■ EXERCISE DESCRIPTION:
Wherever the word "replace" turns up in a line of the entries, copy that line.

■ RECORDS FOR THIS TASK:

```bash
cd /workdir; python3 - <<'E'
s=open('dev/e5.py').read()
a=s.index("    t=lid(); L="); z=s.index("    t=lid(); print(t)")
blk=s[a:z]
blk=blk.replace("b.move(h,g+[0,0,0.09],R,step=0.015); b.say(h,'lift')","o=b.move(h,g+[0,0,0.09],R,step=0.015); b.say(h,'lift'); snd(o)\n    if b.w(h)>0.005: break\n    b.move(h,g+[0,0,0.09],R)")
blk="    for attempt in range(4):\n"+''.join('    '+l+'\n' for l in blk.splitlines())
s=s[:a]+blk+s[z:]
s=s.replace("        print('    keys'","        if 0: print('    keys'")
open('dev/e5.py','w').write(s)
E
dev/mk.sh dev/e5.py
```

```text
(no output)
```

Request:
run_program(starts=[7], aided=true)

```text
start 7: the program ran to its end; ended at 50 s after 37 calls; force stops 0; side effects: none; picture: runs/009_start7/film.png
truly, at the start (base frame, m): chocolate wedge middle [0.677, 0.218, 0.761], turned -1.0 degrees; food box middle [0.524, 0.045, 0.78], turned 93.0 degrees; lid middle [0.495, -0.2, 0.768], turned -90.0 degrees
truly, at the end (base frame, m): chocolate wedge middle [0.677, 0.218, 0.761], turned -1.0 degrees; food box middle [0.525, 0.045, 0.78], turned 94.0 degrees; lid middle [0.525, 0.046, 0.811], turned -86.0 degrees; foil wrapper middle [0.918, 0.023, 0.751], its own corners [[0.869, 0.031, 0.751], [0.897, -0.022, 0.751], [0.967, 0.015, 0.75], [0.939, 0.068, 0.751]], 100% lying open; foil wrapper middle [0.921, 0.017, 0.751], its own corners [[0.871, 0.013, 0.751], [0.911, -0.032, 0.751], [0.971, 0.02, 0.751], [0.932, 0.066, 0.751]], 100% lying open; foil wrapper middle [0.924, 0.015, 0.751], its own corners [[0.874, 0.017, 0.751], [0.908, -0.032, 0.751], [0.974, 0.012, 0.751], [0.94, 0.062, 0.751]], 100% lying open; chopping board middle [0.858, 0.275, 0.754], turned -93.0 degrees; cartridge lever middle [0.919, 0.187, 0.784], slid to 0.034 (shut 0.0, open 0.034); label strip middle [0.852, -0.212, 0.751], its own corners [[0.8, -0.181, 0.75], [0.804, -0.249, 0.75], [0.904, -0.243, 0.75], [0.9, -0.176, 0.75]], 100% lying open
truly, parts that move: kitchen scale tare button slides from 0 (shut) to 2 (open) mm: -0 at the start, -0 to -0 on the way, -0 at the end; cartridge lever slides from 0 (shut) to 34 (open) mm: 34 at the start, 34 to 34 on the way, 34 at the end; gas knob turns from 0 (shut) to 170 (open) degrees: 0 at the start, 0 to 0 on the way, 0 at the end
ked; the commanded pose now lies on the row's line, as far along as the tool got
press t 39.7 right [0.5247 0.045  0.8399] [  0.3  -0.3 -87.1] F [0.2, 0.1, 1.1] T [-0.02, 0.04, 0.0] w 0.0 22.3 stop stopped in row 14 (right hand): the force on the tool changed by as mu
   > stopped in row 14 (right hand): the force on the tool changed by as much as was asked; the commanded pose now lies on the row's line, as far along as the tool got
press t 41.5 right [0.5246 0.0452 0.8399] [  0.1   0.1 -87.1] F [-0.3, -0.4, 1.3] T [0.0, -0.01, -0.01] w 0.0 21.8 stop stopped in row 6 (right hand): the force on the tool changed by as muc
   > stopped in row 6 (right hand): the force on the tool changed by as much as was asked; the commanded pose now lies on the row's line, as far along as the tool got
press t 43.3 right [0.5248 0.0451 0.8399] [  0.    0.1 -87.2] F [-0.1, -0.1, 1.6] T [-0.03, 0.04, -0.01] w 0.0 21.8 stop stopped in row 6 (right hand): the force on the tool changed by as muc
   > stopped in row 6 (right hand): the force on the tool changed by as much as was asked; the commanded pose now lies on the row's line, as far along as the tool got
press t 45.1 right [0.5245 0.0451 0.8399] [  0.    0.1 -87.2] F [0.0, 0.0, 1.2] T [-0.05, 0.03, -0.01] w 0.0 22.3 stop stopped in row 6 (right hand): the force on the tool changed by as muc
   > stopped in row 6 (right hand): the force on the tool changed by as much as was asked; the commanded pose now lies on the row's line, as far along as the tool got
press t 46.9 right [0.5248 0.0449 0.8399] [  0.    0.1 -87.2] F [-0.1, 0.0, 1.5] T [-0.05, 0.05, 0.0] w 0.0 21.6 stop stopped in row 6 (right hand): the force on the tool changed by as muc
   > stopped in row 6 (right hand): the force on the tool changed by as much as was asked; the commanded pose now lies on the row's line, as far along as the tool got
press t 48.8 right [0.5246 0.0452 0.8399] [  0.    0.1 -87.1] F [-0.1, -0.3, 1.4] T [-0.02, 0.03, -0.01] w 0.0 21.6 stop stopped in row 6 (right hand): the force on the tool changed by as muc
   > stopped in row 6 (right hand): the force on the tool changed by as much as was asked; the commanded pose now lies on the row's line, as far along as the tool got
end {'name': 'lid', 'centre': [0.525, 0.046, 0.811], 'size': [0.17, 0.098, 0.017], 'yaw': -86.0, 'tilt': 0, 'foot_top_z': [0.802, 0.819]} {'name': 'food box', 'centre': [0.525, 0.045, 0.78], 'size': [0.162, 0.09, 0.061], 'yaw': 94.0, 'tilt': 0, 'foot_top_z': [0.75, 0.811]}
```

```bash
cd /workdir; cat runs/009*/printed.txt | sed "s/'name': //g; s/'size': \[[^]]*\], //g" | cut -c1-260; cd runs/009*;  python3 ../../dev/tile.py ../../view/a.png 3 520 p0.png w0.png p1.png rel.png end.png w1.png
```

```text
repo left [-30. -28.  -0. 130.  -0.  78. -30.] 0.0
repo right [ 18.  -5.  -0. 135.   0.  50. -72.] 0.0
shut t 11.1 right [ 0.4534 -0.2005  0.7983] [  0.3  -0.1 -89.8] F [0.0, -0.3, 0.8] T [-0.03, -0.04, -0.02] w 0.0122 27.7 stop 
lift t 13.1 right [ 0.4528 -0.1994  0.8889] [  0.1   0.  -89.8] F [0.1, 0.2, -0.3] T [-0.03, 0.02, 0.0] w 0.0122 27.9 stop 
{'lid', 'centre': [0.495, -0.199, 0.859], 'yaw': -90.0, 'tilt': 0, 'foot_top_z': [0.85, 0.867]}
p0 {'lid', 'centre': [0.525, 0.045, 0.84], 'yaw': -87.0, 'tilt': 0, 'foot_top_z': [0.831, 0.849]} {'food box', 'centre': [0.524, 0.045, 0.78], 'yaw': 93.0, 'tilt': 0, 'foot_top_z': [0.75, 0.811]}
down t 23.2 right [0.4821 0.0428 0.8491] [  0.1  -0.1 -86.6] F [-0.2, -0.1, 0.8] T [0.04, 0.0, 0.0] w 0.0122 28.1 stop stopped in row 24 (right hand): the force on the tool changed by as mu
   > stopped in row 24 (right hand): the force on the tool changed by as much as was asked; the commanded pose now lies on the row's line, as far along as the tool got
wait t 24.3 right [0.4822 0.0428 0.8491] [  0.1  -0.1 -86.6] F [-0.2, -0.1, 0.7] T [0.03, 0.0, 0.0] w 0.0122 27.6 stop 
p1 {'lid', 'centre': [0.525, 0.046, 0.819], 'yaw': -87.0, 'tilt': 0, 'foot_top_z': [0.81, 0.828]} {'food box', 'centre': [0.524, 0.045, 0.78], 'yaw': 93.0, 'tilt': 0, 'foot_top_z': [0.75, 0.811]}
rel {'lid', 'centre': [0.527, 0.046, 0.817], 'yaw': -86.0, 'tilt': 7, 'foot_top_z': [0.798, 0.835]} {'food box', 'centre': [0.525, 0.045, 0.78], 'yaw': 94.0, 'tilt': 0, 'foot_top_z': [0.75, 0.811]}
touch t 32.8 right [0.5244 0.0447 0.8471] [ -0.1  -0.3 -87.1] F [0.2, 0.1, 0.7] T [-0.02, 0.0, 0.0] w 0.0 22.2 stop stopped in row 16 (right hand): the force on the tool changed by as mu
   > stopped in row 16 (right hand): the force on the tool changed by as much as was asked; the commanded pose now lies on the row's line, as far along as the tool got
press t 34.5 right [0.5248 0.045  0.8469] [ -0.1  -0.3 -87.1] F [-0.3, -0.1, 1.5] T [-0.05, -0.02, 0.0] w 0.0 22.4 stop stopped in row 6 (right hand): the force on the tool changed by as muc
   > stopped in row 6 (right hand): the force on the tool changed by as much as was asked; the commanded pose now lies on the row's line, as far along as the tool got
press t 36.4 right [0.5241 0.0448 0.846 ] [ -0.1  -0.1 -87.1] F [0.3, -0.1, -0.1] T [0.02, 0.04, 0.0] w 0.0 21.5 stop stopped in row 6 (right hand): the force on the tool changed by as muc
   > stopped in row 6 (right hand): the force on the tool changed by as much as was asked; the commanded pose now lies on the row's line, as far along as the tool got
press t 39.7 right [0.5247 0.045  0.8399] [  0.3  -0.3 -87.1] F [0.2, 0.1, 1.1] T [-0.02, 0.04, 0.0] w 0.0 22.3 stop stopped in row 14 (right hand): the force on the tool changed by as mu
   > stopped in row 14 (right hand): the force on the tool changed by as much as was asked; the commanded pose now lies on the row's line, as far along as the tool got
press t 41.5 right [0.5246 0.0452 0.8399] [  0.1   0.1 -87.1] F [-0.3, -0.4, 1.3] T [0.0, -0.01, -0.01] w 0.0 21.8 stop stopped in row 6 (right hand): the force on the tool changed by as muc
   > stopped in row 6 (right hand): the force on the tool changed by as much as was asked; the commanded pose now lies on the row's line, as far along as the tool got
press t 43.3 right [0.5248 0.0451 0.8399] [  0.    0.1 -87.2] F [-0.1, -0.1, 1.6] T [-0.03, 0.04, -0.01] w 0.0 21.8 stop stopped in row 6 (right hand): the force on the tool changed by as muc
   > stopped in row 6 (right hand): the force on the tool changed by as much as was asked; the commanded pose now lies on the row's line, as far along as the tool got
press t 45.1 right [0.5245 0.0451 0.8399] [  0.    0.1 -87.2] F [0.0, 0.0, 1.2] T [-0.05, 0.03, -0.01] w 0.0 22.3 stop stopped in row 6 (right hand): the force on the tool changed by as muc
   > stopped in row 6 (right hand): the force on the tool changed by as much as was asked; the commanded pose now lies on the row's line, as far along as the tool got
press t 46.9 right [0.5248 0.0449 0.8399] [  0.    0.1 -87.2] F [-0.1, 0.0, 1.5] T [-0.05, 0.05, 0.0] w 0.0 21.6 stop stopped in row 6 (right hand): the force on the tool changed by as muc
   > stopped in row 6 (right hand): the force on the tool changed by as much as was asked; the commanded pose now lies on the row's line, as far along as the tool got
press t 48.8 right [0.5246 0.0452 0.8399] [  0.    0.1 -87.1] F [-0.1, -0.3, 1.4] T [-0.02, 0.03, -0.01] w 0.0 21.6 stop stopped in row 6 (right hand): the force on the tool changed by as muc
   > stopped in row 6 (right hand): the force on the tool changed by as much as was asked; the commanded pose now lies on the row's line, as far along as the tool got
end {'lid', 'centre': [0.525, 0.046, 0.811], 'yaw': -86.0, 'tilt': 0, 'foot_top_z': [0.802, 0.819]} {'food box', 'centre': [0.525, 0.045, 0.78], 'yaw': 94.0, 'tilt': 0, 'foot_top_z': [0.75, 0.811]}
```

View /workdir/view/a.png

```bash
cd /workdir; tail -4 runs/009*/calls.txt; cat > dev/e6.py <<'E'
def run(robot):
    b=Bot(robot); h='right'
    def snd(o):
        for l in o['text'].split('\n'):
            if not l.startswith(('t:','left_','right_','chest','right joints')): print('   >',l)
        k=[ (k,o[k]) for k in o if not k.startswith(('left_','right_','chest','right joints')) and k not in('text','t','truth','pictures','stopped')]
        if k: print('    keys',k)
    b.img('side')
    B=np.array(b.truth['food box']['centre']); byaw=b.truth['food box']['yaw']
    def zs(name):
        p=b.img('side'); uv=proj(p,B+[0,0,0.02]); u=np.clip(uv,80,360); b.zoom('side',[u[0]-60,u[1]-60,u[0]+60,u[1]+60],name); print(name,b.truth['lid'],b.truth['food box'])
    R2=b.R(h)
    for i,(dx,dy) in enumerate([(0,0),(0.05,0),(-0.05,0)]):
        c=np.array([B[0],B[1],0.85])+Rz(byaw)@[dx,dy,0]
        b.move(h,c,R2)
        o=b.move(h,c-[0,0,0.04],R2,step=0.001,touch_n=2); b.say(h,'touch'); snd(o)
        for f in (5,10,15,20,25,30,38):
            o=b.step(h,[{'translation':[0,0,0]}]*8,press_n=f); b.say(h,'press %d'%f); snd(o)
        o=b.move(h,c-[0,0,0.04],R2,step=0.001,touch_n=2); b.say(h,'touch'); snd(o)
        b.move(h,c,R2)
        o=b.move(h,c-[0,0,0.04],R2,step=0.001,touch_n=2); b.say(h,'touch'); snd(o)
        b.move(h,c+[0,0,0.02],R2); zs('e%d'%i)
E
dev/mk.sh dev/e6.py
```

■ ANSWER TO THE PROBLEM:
blk=blk.replace("b.move(h,g+[0,0,0.09],R,step=0.015); b.say(h,'lift')","o=b.move(h,g+[0,0,0.09],R,step=0.015); b.say(h,'lift'); snd(o)\n    if b.w(h)>0.005: break\n    b.move(h,g+[0,0,0.09],R)")
s=s.replace("        print('    keys'","        if 0: print('    keys'")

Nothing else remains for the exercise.